Once you get a little older, you've got better things to do with your money than spend it willy nilly.
But instead, people allow the hammer to shape the hand.
Posted by: Josephine | 28 July 2006 at 21:30
of course we try to look our best.....but as
my Mom used to say "Physical Beauty is fleeting, inner beauty is eternal".
Glad you ditched the guy from Nashville. What happened to the art gallery owner?
Posted by: Gemma | 28 July 2006 at 20:13
A wonderful piece. I did so enjoy reading it. Of course you're right and I applaude you for it. Thank goodness I'm 41.
gigergal
Posted by: gigergal | 28 July 2006 at 19:49
I may have to nominate this for a Perfect Post, later. I loved it.
It's funny, because I am turning 34 in september, and it has sort of stunned me! And I have never been one to freak out about getting older! But I start to think I have not "done" enough, I'm looking old, I'm running out of time... Then, I am seeing my skin sag back to normal, as the swelling leaves my face. I actually looked younger, (although black and blue, lol) after this surgery. It was kind of nice to see my face sans lines, again. *sigh*
I always wanted to age with grace... I hope I can pull if off.
:)
Posted by: amber | 28 July 2006 at 19:18
Wonderful post! Worth much more that 2 cents, natch!
It's ashame that some men will never understand this concept ... for them beauty is beauty & nothing else will do.
To the other group of fellows "bravo!"
Smooch,
The Tart
; )
Posted by: Cheap Tarts | 28 July 2006 at 19:00
It's so true that physical beauty only gets you so much attention. I find it really sad the way TV, magazines etc. put so much emphasis on the external when real attractiveness comes from inside. It's all too easy to get caught up on hair styles, make up, clothes and all that is superficial and have no time left to develop our intellect and character. Great post, thanks for you 2 cents!
Posted by: Kamsin | 28 July 2006 at 18:41
Tara, that's so true. I used to dread turning 21, then 23, then 25 but now that I'm going to be 29 soon, I feel that my life is just starting and I'm so excited! Your words are encouragement always!
Kay
Posted by: Kay | 28 July 2006 at 18:30
Wonderful post! Jeanne Moreau is the first woman who came to mind when you mentioned that European women allow themselves to age gracefully...remaining beautifully un-Botoxed...and, therefore, beautiful. (Simone Signoret was another one...not traditionally beautiful...but I found her stunning in her later years.) My best 'beauty' secret? A mate who's 8 years younger...I just pretend I'm HIS age. ;)
Posted by: Marilyn | 28 July 2006 at 18:00
I'm going to put these wise two cents into my pocket dear Tara. I loved how your story is personal and revealing and also global because feeling good in our skin transcends everything and is just about being a girl.
Posted by: kristen | 28 July 2006 at 17:49
What a great post! I see so much character in faces with wrinkles and hair that hasn't been colored. And true beauty is so much deeper than the skin. Thanks!

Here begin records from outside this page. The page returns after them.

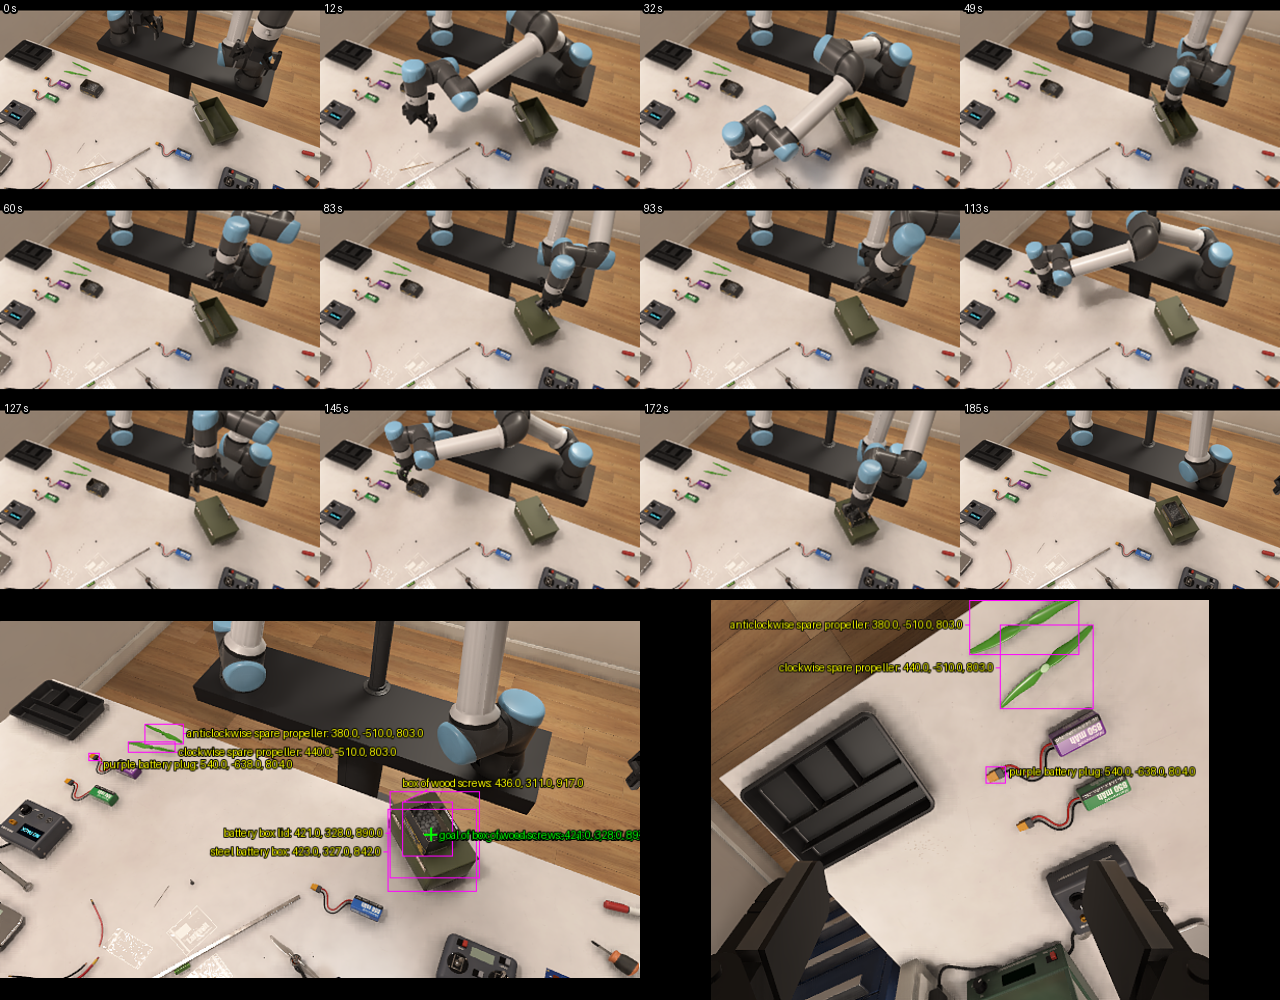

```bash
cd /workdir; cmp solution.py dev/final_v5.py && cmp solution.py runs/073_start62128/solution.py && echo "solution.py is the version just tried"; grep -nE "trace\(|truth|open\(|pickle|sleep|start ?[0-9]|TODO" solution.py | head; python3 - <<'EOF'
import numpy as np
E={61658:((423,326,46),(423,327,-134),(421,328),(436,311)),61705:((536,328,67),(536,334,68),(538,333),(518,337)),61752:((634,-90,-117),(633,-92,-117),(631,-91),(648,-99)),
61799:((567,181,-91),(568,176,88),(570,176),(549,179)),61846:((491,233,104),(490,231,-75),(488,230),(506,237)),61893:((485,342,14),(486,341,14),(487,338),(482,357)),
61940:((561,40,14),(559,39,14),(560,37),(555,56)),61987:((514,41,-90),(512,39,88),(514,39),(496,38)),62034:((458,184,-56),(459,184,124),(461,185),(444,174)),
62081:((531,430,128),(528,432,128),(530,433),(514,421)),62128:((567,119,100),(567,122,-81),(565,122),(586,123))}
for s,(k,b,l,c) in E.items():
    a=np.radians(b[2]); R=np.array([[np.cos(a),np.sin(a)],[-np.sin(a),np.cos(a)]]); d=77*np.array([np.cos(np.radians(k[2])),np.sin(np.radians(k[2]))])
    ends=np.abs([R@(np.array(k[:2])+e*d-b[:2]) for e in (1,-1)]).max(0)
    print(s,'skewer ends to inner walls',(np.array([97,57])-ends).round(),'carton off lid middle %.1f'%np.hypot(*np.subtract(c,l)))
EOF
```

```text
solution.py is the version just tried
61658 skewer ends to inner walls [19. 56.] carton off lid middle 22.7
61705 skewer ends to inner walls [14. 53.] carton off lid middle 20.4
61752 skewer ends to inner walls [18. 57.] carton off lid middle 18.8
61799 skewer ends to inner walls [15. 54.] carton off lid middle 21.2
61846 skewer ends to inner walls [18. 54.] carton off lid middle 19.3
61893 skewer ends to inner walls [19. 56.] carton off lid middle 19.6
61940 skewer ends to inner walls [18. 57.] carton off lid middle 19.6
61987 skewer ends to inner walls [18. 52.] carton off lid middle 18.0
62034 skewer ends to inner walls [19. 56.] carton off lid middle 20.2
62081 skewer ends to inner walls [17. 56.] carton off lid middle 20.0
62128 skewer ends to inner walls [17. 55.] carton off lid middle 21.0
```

Posted by: bonnie | 28 July 2006 at 17:39
Eleanor Roosevelt said, "Beautiful young people are accidents of nature, but beautiful old people are works of art."
(For the record, I am NOT implying that YOU are old, Tara :-) You have so eloquently put into words such truth about beauty.
A caring smile, a "joie de vivre," self-confidence, wit, and a little under-eye concealer can go a very long way in influencing the "eye of the beholder."